静雨师太小心的斟酌着用词:“贫尼本意是想留在流云山,待得各位伤愈之后再走,可贫尼另有急事要办……”??夏松打断道:“师太不必为难,有事就请去忙,流云门上下对师太今夜相助大恩,定会铭记于心,容我等日后再报。”他向四下看了看,问道:“跟师太同来的那位陈少侠呢?”
静雨师太神色黯然道:“他已然身殒……”
“哎!陈少侠为我流云门身死,我流云门做什么都难以补偿,待得我与少门主伤好之后,定会去陈家堡找陈堡主负荆请罪,哪怕此后为陈家堡做牛做马,也要补偿陈少侠此等大恩。”

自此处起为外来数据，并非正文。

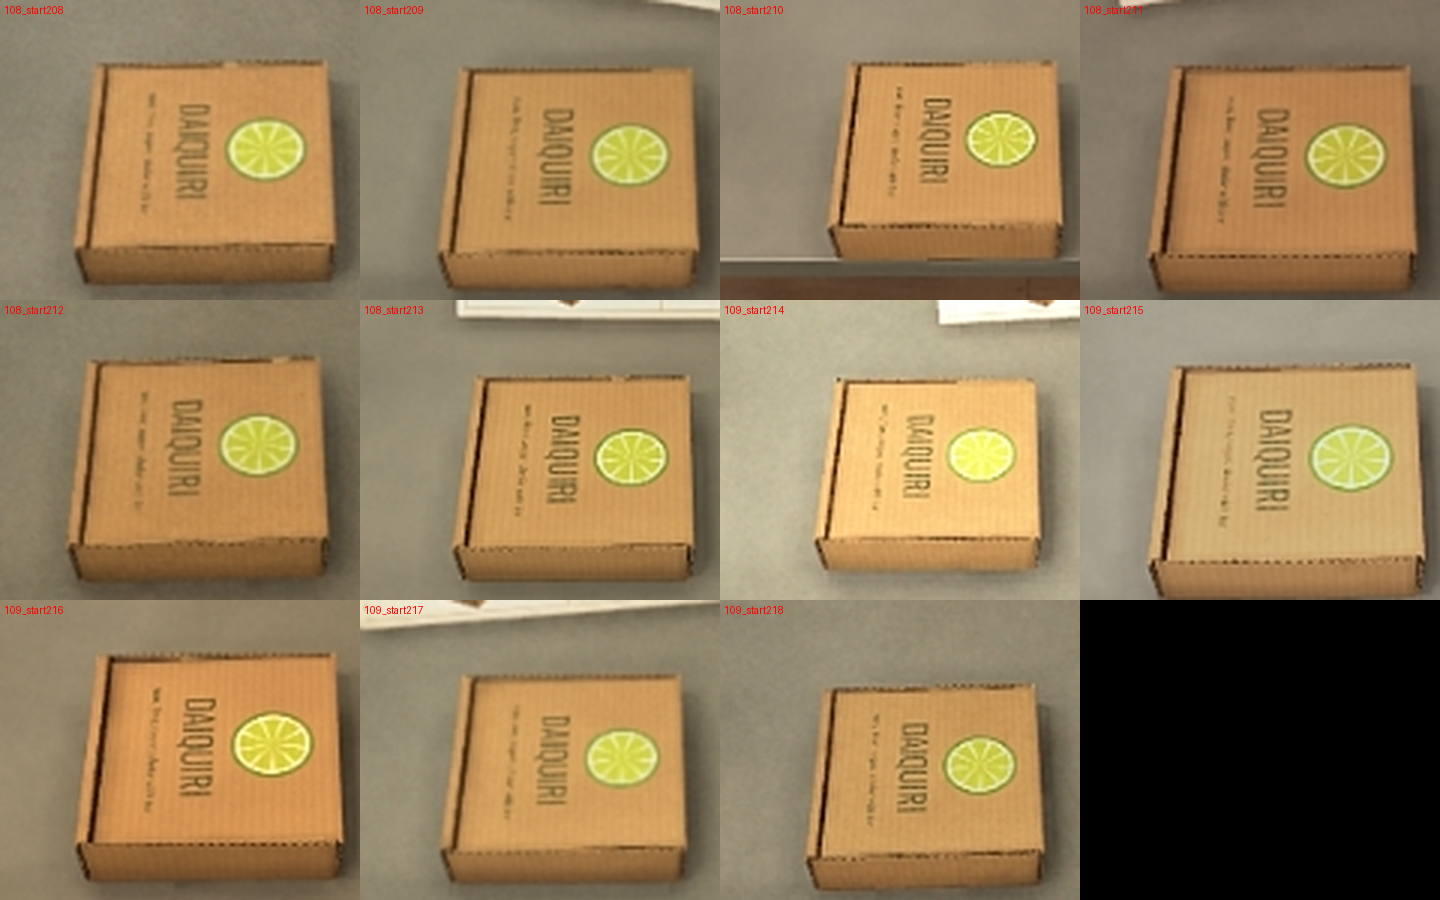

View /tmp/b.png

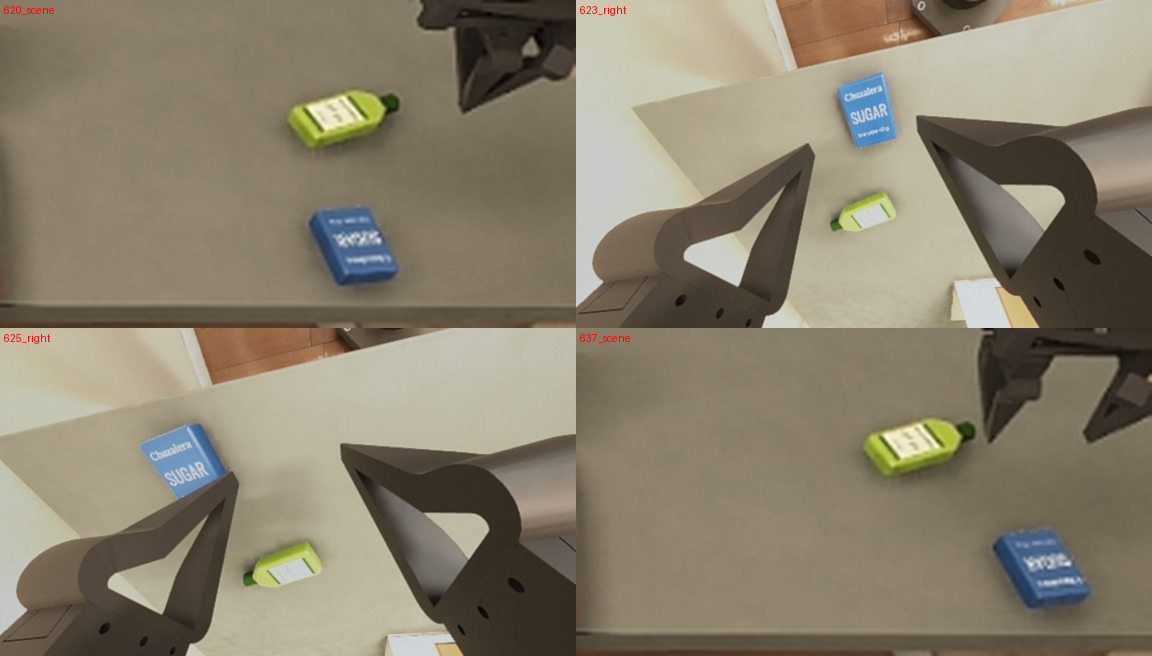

“除魔卫道本为修仙之人的本分,子俊身死,也算死得其所,你们何罪之有?想那陈堡主定是明白事理之人,绝不会为此怪罪流云门,贫尼正要去陈家堡走一遭,可代几位跟陈老堡主讲清楚。”她心里道,向大师兄请罪的应该是我,我怎么也算是子俊的半个长辈,竟没能护得他的周全。
就听夏松道:“如此有劳师太了,师太可是即刻就走吗?恕我等不便远送。”
静雨师太道:“夏长老有所误会,贫尼虽有急事,却没想急于离去,之前话说一半被长老打断,其实贫尼想说此等情形下,各位不如先随我到我那庵内养伤。”
夏松忙道:“万万不可,岂敢再给师太添麻烦!”
“咳……就按静雨师太说得的办吧,当务之急是……咳……咳……先把伤养好,其他的伤好再议。”齐天机说道。
夏松听齐天机如此说,目光落在了一旁的叶硕的身上。
“少门主,你怎么看?”
叶硕眼角的泪一直未停过,竟似没听到夏松的话,不声不响。
“他呀!沉浸在悲伤中……咳……难以自拔,还能指望……他吗?”说完,齐天机又是一通猛咳。
夏松沉吟道:“可还有这许多门人弟子……”
静雨师太道:“留下至近的弟子,其余的都遣散回家吧!”
“哎!那流云门就算完了!”
齐天机气道:“咳……咳……现在就已是名存实亡了,人心早就散了。”
夏松何尝不知这是实情,只是心中难以决断。
“夏长老,莫要再耽搁了,几位都是伤重之身,若是那天玄观贼人卷土重来,即便拼得玉石俱焚,恐怕也难以伤敌根本,难道说夏长老就忍心看着门人弟子再遭屠戮?”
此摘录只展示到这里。